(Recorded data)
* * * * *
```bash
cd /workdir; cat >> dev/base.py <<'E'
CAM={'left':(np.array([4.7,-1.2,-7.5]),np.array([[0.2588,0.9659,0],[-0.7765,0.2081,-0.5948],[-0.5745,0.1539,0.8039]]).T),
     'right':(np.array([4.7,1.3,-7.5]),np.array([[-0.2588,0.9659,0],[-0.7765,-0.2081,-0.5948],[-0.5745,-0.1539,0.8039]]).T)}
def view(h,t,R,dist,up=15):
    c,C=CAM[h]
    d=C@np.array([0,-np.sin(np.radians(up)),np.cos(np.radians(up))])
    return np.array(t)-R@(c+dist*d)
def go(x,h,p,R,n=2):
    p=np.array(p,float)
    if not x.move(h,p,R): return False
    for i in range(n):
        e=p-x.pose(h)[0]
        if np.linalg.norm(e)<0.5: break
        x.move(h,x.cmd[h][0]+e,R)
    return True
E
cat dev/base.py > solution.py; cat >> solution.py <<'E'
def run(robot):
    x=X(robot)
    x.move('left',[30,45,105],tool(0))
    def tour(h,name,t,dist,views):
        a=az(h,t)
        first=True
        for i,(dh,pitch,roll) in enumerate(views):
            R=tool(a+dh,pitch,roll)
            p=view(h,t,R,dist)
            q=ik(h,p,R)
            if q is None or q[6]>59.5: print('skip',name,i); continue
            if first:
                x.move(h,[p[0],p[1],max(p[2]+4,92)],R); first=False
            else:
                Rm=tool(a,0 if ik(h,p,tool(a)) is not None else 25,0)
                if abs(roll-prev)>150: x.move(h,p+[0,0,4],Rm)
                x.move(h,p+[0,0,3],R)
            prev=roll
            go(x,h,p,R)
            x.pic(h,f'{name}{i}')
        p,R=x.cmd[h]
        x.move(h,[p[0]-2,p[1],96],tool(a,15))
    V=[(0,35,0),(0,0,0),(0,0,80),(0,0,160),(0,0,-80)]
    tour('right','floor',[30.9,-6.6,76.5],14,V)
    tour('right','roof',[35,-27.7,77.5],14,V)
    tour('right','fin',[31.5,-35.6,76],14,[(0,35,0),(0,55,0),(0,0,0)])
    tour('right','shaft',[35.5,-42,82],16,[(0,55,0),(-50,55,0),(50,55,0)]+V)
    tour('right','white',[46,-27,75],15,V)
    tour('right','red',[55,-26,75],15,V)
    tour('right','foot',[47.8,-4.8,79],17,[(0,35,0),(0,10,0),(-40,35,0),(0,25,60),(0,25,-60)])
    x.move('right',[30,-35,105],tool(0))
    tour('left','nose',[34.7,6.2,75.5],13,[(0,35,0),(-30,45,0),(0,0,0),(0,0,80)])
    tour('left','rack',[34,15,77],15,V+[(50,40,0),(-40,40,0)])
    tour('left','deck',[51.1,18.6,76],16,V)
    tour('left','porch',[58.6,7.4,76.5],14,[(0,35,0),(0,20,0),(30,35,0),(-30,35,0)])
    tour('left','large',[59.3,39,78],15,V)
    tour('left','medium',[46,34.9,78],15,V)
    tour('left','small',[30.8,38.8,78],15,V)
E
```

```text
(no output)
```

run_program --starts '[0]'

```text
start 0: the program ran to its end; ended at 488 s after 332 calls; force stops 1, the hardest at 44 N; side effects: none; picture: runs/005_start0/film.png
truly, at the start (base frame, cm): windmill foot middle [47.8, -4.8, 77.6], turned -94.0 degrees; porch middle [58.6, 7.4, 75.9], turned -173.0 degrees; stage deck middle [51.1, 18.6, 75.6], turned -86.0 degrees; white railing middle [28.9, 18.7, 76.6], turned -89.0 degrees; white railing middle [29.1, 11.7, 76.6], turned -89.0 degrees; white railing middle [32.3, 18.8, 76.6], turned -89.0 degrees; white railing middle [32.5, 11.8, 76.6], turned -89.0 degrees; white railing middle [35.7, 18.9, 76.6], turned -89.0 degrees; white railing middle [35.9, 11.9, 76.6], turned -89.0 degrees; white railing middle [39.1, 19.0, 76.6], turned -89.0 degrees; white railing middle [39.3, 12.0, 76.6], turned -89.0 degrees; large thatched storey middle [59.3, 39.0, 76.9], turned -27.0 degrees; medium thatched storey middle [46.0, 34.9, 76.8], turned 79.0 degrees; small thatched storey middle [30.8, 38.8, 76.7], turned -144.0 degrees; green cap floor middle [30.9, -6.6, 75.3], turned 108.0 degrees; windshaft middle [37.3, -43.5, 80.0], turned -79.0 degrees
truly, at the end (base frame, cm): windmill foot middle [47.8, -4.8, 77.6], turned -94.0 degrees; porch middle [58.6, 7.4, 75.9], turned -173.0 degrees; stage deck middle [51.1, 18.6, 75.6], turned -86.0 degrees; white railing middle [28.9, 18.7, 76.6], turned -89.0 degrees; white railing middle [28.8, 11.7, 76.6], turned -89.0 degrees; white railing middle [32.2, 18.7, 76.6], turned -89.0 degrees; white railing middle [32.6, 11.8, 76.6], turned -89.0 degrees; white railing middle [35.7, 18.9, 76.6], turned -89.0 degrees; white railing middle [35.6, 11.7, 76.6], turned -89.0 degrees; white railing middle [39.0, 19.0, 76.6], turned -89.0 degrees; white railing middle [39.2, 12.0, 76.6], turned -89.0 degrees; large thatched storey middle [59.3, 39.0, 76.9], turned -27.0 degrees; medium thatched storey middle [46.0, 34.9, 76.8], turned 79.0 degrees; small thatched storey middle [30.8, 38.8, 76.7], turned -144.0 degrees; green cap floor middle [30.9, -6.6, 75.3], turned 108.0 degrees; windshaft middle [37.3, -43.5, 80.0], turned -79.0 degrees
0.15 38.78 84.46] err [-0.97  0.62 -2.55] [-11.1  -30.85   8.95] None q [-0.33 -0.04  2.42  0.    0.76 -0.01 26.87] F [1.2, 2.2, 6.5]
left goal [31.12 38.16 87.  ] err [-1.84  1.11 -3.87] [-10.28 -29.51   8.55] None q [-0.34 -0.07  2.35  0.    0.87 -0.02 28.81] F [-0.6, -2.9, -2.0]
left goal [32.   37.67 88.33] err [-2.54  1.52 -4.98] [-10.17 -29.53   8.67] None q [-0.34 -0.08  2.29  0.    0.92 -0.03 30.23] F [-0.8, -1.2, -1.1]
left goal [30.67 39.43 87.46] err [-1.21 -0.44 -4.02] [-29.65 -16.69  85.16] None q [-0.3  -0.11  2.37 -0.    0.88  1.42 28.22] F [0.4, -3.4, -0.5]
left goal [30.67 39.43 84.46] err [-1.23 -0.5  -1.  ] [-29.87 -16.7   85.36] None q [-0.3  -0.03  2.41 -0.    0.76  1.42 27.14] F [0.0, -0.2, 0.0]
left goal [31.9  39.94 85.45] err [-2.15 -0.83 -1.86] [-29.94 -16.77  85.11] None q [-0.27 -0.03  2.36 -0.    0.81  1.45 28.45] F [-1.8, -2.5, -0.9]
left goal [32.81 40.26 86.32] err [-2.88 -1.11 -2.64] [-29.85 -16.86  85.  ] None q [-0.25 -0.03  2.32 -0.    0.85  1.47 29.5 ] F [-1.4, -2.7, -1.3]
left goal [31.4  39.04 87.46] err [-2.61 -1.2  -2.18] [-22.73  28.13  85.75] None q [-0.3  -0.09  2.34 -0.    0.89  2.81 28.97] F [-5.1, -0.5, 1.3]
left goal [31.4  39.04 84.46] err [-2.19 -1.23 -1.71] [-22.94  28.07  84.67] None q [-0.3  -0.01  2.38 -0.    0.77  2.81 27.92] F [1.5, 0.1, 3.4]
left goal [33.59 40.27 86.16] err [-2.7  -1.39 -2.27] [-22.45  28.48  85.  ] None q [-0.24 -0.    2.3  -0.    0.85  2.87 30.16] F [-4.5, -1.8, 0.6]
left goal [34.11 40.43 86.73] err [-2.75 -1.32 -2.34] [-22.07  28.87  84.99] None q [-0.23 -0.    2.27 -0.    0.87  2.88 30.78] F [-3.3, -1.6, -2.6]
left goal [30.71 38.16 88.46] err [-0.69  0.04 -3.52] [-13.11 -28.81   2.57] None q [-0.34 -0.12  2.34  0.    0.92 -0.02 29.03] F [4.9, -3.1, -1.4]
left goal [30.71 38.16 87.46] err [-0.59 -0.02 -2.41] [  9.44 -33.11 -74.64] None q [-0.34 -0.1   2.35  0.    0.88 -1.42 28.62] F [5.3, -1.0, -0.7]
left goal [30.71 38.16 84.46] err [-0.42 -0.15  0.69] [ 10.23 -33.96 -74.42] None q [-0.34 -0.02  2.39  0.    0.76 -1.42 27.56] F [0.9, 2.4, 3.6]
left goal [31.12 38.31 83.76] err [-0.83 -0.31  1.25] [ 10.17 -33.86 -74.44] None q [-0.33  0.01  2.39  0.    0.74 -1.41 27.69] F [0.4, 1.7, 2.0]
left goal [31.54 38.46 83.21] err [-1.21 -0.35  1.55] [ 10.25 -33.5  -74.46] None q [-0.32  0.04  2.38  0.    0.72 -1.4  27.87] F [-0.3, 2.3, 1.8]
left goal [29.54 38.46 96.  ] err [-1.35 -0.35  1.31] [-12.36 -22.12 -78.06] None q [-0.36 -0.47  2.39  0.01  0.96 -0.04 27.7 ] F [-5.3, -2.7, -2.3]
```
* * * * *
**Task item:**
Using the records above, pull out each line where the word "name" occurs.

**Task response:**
    def tour(h,name,t,dist,views):
            if q is None or q[6]>59.5: print('skip',name,i); continue
            x.pic(h,f'{name}{i}')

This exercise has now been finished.